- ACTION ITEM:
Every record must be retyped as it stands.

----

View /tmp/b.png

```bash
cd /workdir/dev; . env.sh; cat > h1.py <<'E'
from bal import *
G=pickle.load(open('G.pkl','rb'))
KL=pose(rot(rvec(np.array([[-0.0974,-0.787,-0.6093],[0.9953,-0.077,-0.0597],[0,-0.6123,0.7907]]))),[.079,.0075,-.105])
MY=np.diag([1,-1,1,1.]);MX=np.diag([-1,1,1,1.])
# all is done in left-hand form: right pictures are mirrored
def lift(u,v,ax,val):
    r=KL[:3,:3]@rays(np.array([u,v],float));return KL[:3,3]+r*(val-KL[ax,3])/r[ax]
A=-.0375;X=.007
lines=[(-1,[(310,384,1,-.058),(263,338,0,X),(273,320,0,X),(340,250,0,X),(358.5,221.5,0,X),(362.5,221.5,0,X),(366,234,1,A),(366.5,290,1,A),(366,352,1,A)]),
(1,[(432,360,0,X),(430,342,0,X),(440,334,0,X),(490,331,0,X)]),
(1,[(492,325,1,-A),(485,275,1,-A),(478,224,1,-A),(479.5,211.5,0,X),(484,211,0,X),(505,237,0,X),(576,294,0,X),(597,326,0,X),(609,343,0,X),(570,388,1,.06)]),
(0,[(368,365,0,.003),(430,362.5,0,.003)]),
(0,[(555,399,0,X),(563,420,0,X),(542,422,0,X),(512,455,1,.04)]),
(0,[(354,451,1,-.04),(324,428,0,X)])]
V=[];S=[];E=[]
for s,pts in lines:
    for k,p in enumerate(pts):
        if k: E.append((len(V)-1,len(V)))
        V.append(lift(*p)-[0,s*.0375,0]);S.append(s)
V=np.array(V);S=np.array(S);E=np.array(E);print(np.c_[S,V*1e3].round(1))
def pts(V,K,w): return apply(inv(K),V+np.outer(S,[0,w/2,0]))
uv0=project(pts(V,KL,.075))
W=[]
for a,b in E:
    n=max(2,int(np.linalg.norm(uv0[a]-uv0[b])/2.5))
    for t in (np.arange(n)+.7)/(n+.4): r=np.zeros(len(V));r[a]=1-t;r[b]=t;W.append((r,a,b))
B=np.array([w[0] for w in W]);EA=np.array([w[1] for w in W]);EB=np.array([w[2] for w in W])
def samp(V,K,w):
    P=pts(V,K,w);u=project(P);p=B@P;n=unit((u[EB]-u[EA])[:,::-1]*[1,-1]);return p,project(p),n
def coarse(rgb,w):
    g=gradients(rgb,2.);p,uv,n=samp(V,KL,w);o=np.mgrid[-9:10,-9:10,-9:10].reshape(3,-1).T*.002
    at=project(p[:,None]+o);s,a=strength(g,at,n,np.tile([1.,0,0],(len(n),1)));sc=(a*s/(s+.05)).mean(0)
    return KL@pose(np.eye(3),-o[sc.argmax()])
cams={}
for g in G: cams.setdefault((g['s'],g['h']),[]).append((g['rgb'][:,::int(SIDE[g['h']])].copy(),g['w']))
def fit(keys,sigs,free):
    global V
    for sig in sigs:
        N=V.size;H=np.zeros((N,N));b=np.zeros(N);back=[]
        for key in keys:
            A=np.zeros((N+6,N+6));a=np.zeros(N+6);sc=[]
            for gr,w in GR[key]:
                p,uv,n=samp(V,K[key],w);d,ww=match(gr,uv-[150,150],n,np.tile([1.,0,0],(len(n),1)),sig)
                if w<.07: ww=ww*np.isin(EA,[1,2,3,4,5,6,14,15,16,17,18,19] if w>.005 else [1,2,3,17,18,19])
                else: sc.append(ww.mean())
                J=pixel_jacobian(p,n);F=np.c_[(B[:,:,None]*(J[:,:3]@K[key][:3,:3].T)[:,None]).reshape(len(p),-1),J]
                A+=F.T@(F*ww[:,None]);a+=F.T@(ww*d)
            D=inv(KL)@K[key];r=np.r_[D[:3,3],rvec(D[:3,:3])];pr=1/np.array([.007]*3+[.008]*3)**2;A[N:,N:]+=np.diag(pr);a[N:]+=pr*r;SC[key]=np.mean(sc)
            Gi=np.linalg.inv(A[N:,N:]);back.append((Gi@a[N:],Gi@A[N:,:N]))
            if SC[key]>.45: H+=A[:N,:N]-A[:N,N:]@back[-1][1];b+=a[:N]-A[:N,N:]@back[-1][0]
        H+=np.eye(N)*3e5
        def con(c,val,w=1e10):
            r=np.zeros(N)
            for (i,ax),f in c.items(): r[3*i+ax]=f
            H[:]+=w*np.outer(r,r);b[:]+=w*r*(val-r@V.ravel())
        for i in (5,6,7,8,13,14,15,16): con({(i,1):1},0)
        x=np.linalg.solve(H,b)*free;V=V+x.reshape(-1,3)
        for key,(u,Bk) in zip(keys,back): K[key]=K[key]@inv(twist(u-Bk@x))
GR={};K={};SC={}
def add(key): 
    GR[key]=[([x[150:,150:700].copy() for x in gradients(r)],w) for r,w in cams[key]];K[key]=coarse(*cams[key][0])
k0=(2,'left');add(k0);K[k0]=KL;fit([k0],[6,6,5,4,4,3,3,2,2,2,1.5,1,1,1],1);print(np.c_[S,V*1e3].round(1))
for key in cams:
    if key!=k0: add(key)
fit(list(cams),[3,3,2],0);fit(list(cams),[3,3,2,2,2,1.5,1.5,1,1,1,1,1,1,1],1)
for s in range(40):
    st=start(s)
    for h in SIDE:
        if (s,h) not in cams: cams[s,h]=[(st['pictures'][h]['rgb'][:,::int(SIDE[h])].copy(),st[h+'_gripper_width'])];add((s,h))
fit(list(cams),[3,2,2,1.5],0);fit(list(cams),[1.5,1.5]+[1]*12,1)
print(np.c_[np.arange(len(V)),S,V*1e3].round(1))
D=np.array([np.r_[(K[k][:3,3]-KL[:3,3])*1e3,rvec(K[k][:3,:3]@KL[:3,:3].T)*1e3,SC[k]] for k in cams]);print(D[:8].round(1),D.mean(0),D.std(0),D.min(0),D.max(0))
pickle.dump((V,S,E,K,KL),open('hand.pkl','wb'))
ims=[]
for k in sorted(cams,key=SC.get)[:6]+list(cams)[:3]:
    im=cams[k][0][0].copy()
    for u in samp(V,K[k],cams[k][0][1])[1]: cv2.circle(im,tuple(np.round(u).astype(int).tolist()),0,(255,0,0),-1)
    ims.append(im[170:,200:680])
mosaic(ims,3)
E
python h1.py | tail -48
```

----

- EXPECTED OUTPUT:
View /tmp/b.png

```bash
cd /workdir/dev; . env.sh; cat > h1.py <<'E'
from bal import *
G=pickle.load(open('G.pkl','rb'))
KL=pose(rot(rvec(np.array([[-0.0974,-0.787,-0.6093],[0.9953,-0.077,-0.0597],[0,-0.6123,0.7907]]))),[.079,.0075,-.105])
MY=np.diag([1,-1,1,1.]);MX=np.diag([-1,1,1,1.])
# all is done in left-hand form: right pictures are mirrored
def lift(u,v,ax,val):
    r=KL[:3,:3]@rays(np.array([u,v],float));return KL[:3,3]+r*(val-KL[ax,3])/r[ax]
A=-.0375;X=.007
lines=[(-1,[(310,384,1,-.058),(263,338,0,X),(273,320,0,X),(340,250,0,X),(358.5,221.5,0,X),(362.5,221.5,0,X),(366,234,1,A),(366.5,290,1,A),(366,352,1,A)]),
(1,[(432,360,0,X),(430,342,0,X),(440,334,0,X),(490,331,0,X)]),
(1,[(492,325,1,-A),(485,275,1,-A),(478,224,1,-A),(479.5,211.5,0,X),(484,211,0,X),(505,237,0,X),(576,294,0,X),(597,326,0,X),(609,343,0,X),(570,388,1,.06)]),
(0,[(368,365,0,.003),(430,362.5,0,.003)]),
(0,[(555,399,0,X),(563,420,0,X),(542,422,0,X),(512,455,1,.04)]),
(0,[(354,451,1,-.04),(324,428,0,X)])]
V=[];S=[];E=[]
for s,pts in lines:
    for k,p in enumerate(pts):
        if k: E.append((len(V)-1,len(V)))
        V.append(lift(*p)-[0,s*.0375,0]);S.append(s)
V=np.array(V);S=np.array(S);E=np.array(E);print(np.c_[S,V*1e3].round(1))
def pts(V,K,w): return apply(inv(K),V+np.outer(S,[0,w/2,0]))
uv0=project(pts(V,KL,.075))
W=[]
for a,b in E:
    n=max(2,int(np.linalg.norm(uv0[a]-uv0[b])/2.5))
    for t in (np.arange(n)+.7)/(n+.4): r=np.zeros(len(V));r[a]=1-t;r[b]=t;W.append((r,a,b))
B=np.array([w[0] for w in W]);EA=np.array([w[1] for w in W]);EB=np.array([w[2] for w in W])
def samp(V,K,w):
    P=pts(V,K,w);u=project(P);p=B@P;n=unit((u[EB]-u[EA])[:,::-1]*[1,-1]);return p,project(p),n
def coarse(rgb,w):
    g=gradients(rgb,2.);p,uv,n=samp(V,KL,w);o=np.mgrid[-9:10,-9:10,-9:10].reshape(3,-1).T*.002
    at=project(p[:,None]+o);s,a=strength(g,at,n,np.tile([1.,0,0],(len(n),1)));sc=(a*s/(s+.05)).mean(0)
    return KL@pose(np.eye(3),-o[sc.argmax()])
cams={}
for g in G: cams.setdefault((g['s'],g['h']),[]).append((g['rgb'][:,::int(SIDE[g['h']])].copy(),g['w']))
def fit(keys,sigs,free):
    global V
    for sig in sigs:
        N=V.size;H=np.zeros((N,N));b=np.zeros(N);back=[]
        for key in keys:
            A=np.zeros((N+6,N+6));a=np.zeros(N+6);sc=[]
            for gr,w in GR[key]:
                p,uv,n=samp(V,K[key],w);d,ww=match(gr,uv-[150,150],n,np.tile([1.,0,0],(len(n),1)),sig)
                if w<.07: ww=ww*np.isin(EA,[1,2,3,4,5,6,14,15,16,17,18,19] if w>.005 else [1,2,3,17,18,19])
                else: sc.append(ww.mean())
                J=pixel_jacobian(p,n);F=np.c_[(B[:,:,None]*(J[:,:3]@K[key][:3,:3].T)[:,None]).reshape(len(p),-1),J]
                A+=F.T@(F*ww[:,None]);a+=F.T@(ww*d)
            D=inv(KL)@K[key];r=np.r_[D[:3,3],rvec(D[:3,:3])];pr=1/np.array([.007]*3+[.008]*3)**2;A[N:,N:]+=np.diag(pr);a[N:]+=pr*r;SC[key]=np.mean(sc)
            Gi=np.linalg.inv(A[N:,N:]);back.append((Gi@a[N:],Gi@A[N:,:N]))
            if SC[key]>.45: H+=A[:N,:N]-A[:N,N:]@back[-1][1];b+=a[:N]-A[:N,N:]@back[-1][0]
        H+=np.eye(N)*3e5
        def con(c,val,w=1e10):
            r=np.zeros(N)
            for (i,ax),f in c.items(): r[3*i+ax]=f
            H[:]+=w*np.outer(r,r);b[:]+=w*r*(val-r@V.ravel())
        for i in (5,6,7,8,13,14,15,16): con({(i,1):1},0)
        x=np.linalg.solve(H,b)*free;V=V+x.reshape(-1,3)
        for key,(u,Bk) in zip(keys,back): K[key]=K[key]@inv(twist(u-Bk@x))
GR={};K={};SC={}
def add(key): 
    GR[key]=[([x[150:,150:700].copy() for x in gradients(r)],w) for r,w in cams[key]];K[key]=coarse(*cams[key][0])
k0=(2,'left');add(k0);K[k0]=KL;fit([k0],[6,6,5,4,4,3,3,2,2,2,1.5,1,1,1],1);print(np.c_[S,V*1e3].round(1))
for key in cams:
    if key!=k0: add(key)
fit(list(cams),[3,3,2],0);fit(list(cams),[3,3,2,2,2,1.5,1.5,1,1,1,1,1,1,1],1)
for s in range(40):
    st=start(s)
    for h in SIDE:
        if (s,h) not in cams: cams[s,h]=[(st['pictures'][h]['rgb'][:,::int(SIDE[h])].copy(),st[h+'_gripper_width'])];add((s,h))
fit(list(cams),[3,2,2,1.5],0);fit(list(cams),[1.5,1.5]+[1]*12,1)
print(np.c_[np.arange(len(V)),S,V*1e3].round(1))
D=np.array([np.r_[(K[k][:3,3]-KL[:3,3])*1e3,rvec(K[k][:3,:3]@KL[:3,:3].T)*1e3,SC[k]] for k in cams]);print(D[:8].round(1),D.mean(0),D.std(0),D.min(0),D.max(0))
pickle.dump((V,S,E,K,KL),open('hand.pkl','wb'))
ims=[]
for k in sorted(cams,key=SC.get)[:6]+list(cams)[:3]:
    im=cams[k][0][0].copy()
    for u in samp(V,K[k],cams[k][0][1])[1]: cv2.circle(im,tuple(np.round(u).astype(int).tolist()),0,(255,0,0),-1)
    ims.append(im[170:,200:680])
mosaic(ims,3)
E
python h1.py | tail -48
```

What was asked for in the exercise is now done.